Di DKI Jakarta sudah sejak lama PLBJ (Pendidikan Lingkungan Budaya Jakarta) bagi
tingkat SD dan PLKJ (Pendidikan Lingkungan Kehidupan Jakarta) bagi tingkat SMP
berlangsung. Mata pelajaran tersebut masuk ke dalam muatan lokal (Mulok).
Sebenarnya, tak ada yang salah dengan muatan lokal. Namun sangat disayangkan dalam
proses-proses yang dilakukan sangat meninggalkan prinsip-prinsip dari Pendidikan Lingkungan
Hidup itu sendiri. Nuansa hasil yang berwujud (buku, modul, kurikulum), sangat terasa dalam
setiap aktivitas pembuatannya. Perangkat-perangkat pendukung masih sangat jauh mengikutinya.

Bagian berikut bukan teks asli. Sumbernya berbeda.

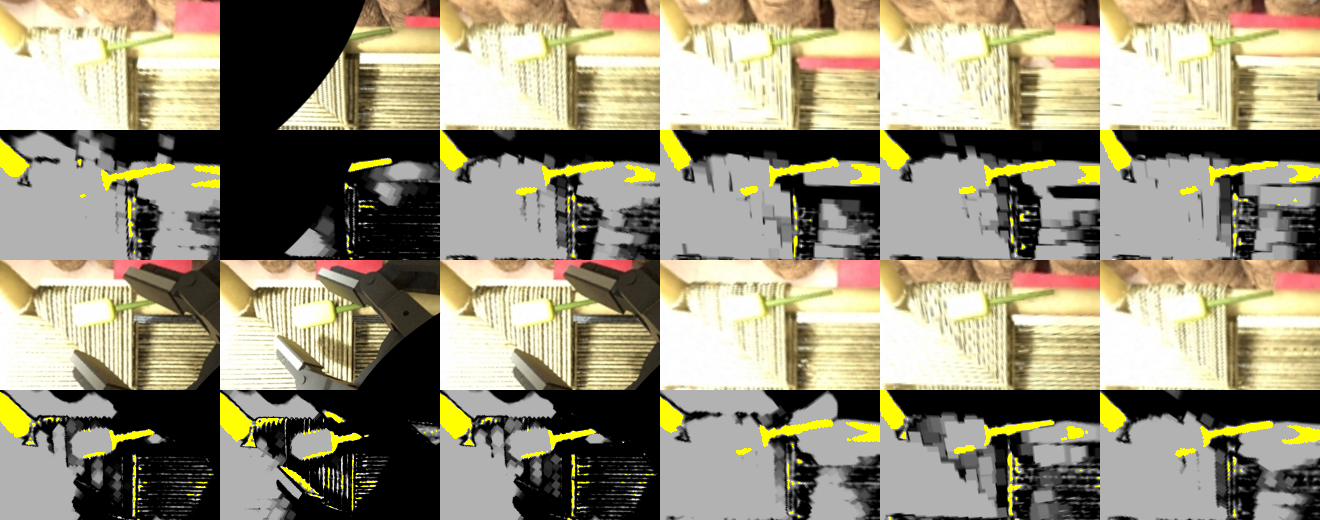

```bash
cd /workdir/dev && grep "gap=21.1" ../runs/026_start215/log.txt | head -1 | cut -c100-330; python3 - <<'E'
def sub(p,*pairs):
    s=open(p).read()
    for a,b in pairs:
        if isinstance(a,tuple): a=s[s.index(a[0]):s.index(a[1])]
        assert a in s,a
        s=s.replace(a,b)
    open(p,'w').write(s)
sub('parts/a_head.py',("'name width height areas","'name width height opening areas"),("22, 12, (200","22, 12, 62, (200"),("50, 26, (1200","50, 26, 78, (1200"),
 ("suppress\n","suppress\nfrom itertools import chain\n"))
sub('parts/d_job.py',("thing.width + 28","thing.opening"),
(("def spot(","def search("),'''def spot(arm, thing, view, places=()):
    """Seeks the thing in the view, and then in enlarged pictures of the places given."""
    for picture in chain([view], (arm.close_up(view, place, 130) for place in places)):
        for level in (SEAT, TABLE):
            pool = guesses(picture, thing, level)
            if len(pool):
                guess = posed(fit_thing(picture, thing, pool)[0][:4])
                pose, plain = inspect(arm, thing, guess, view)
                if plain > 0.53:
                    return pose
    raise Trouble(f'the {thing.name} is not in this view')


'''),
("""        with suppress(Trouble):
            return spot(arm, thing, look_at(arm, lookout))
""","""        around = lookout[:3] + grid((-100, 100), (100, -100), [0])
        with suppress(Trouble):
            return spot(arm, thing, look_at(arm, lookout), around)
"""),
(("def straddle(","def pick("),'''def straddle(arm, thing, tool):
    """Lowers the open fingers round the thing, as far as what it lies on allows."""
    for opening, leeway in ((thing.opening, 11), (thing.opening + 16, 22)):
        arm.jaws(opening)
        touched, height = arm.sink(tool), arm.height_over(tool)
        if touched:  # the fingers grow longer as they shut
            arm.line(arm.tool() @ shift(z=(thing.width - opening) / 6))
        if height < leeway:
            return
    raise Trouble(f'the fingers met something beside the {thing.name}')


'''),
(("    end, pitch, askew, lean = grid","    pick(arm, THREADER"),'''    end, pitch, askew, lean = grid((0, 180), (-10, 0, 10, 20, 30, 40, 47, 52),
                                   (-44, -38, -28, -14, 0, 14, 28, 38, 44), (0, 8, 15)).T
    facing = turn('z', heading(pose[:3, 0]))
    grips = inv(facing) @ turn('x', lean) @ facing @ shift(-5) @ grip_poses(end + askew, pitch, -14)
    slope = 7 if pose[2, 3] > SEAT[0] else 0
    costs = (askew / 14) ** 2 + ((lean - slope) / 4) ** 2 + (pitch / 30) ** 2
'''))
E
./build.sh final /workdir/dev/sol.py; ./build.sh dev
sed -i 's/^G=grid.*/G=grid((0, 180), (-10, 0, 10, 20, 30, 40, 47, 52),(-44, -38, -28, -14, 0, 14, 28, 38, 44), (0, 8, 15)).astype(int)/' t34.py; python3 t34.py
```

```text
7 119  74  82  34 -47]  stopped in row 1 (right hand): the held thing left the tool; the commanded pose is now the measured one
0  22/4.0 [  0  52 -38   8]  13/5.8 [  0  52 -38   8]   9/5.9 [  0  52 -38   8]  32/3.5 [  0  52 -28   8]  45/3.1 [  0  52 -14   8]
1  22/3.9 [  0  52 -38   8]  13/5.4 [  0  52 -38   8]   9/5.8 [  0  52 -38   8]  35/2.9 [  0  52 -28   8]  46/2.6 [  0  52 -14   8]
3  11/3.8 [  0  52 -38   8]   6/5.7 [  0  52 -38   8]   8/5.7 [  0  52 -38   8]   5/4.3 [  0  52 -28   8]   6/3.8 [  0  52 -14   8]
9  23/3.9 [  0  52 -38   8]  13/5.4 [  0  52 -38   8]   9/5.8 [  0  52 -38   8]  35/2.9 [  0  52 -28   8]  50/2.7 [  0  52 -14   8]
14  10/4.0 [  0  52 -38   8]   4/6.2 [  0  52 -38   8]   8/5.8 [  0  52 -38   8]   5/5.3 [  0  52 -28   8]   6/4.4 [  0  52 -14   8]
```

Pendidikan Lingkungan Hidup (termasuk PLBJ dan PLKJ) saat ini, bisa jadi mengulang
pada kejadian beberapa tahun yang lalu, ketika PKLH mulai diluncurkan. Statis, monolitik,
membunuh kreatiIitas. Prasyarat yang belum mencukupi yang kemudian dipaksakan, berakhir
pada Irustasi berkelanjutan. Selain itu siswa akan kembali berada dalam ruang statis, mengejar
nilai semu, dan memperoleh pembebanan baru.















SUMMARY

DKI Jakarta crossed by thirteen rivers spread over Iive major urban areas are potential ground
water to support human liIe. With population growth in Jakarta's rapid and lack oI awareness oI
their communities in preserving the river, there is a change in condition and quality oI river
water. Government in this eIIort in every way to minimize the pollution oI rivers in Jakarta. One
oI them with Environmental Education.
Law No.32 year 2009 article 65 paragraph 2 says that one oI the rights oI the people is to get
environmental education. This is the Ioundation oI the signing oI the Memorandum oI
Understanding (MOU) between the Ministry oI Environment with the Ministry oI National
Education conducted directly by the Ministry oI Environment, ProI.. Dr. Ir. Mohammad Gusti
Hatta and Minister oI National Education, ProI.. Dr. Ir. Mohammad. Noah, the DEA in February
2010.
The main purpose oI this agreement is Ior Environmental Education can be integrated into
national education curriculum, so as to achieve behavior change learners become
environmentally Iriendly, this is what was conveyed by Minister oI Environment,
ProI.. Dr. Ir. Gusti Muhammad Hatta.
Through this agreement are expected to develop environmental education in Indonesia can be
more eIIectively implemented. In addition, the implementation oI various environmental
education programs such as Adiwiyata program that has been running since 2006 and today has
reached a national scale in an eIIort to make schools caring and civilized environment. More than
that the deal is expected to be a basic policy in the development oI environmental education in
the region.
Apparently, what is expected does not match the reality on the ground. Environmental Education
is expected to raise awareness on the environment became a new burden Ior students.
In DKI Jakarta has longbeen PLBJ (Environment Education CultureJakarta) Ior primary and PL
KJ (Environmental Education LiIe Jakarta) Ior junior high school level progress. These
subjects into the local content (Mulok).
Actually there's nothing wrong with local content. UnIortunately in the processes that perIormed
very abandon the principles oI environmental education itselI. Shades oI tangible results (books,
modules, curricula), are Ielt in every manuIacturing activity. Supporting devices are still very
much Iollow.
Environmental Education today, could be a repeat oI the incident several years ago, when PKLH
was launched. Static, monolithic, kills creativity. Prerequisites are not suIIicient and then Iorced,
ended in Irustration sustainable. In addition, students will again be in a static space, chasing
a Ialse value, and obtain a new assignment.